0

Creepypasta: Zumbido

20.6.15

안녕하세요! No outro post eu falei que tava em busca de creepy e que voltaria pra postar uma nova. E tá aí... Uma creepy novinha procês!!!

Creepypasta "Zumbido"


 “Ouviu isso?” – Meu irmão, Andrew, perguntou.

“Muito engraçado” – Eu respondi.

Andrew olhou como se algo longe estivesse fazendo ruído.
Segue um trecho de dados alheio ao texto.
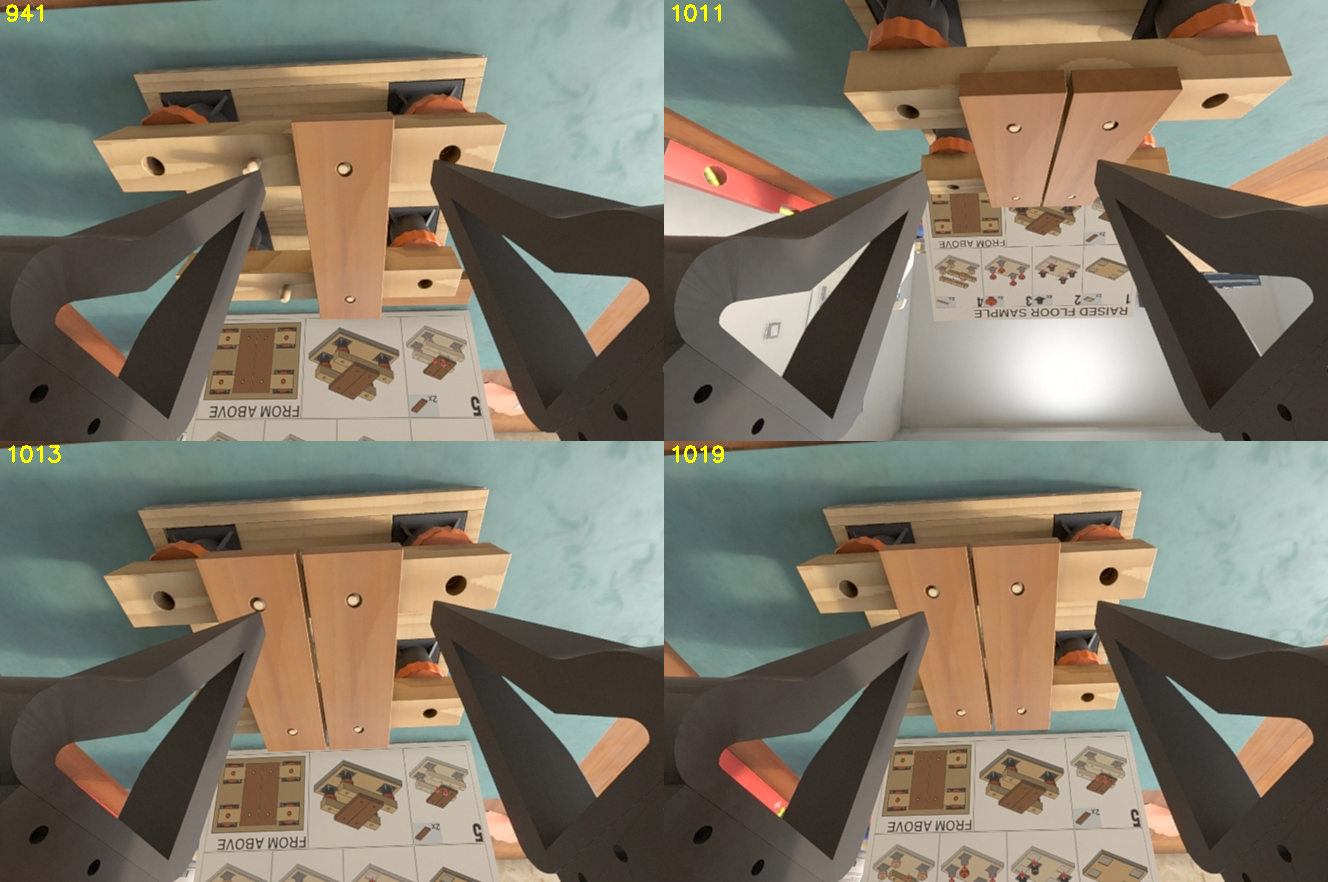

Distraindo-o. Ele descreveu como o barulho de uma sirene policial, repetindo de novo e de novo, mal ouvi sobre o canto noturno dos grilos e o baixo ruído das rodovias próximas.

“O que… Foi isso?”

“Eu não sei, mas está tarde. Vamos dormir.”

Eu acordei e vi meu irmão na janela do nosso quarto, com a cabeça inclinada para o lado, como se estivesse ouvindo algo atentamente. Ele parecia confuso e quase… triste. Nós descemos as escadas para nos juntarmos aos nossos pais no café da manhã.

Meu pai moveu seus lábios. “Vocês dormiram bem essa noite?”

Meu irmão e minha mãe responderam juntos com um “não”.

“Eu também, continuei ouvindo os policiais lá fora. Deve ter sido uma noite agitada”, meu pai disse.

“Fala sério”, meu irmão exclamou, “Eu tive o mesmo problema!”

“Eu também”, minha mãe adicionou.

Eu percebi que minha família parecia um pouco aflita.

O dia correu normal, mas parecia um pouco… lento, e sombrio. Sempre que eu estava na companhia de algum parente, ele parecia distraído, desinteressado em qualquer tarefa em que estivesse envolvido. Aquela noite nos sentamos juntos, assistindo televisão. Havia uma reportagem sobre muitas pessoas reclamarem de uma sirene policial irritante.

“A polícia de Los Angeles afirma que não é responsável pelo barulho, dizendo que foi avisada do problema e está investigando com esforço. Fomos incitados a não nos preocuparmos, já que não parece que há envolvimento com o crescimento do crime”, o  repórter explicou.

“Acho que vocês não foram os únicos”, eu disse.

Ninguém respondeu.

“Está se aproximando, Junior.” Andrew me disse, mais tarde, enquanto eu jogava videogame. “Isso é tão irritante. É tipo… Bem na sua cara. Eu odeio isso.”

“O que? Esse barulho? Está tudo na sua cabeça. Você só está cansado. Vamos descansar”, eu respondi.

“Tá… tá, tudo bem. Boa noite”. Ele estava olhando para o teto, de olhos arregalados, enquanto eu mergulhava no sono.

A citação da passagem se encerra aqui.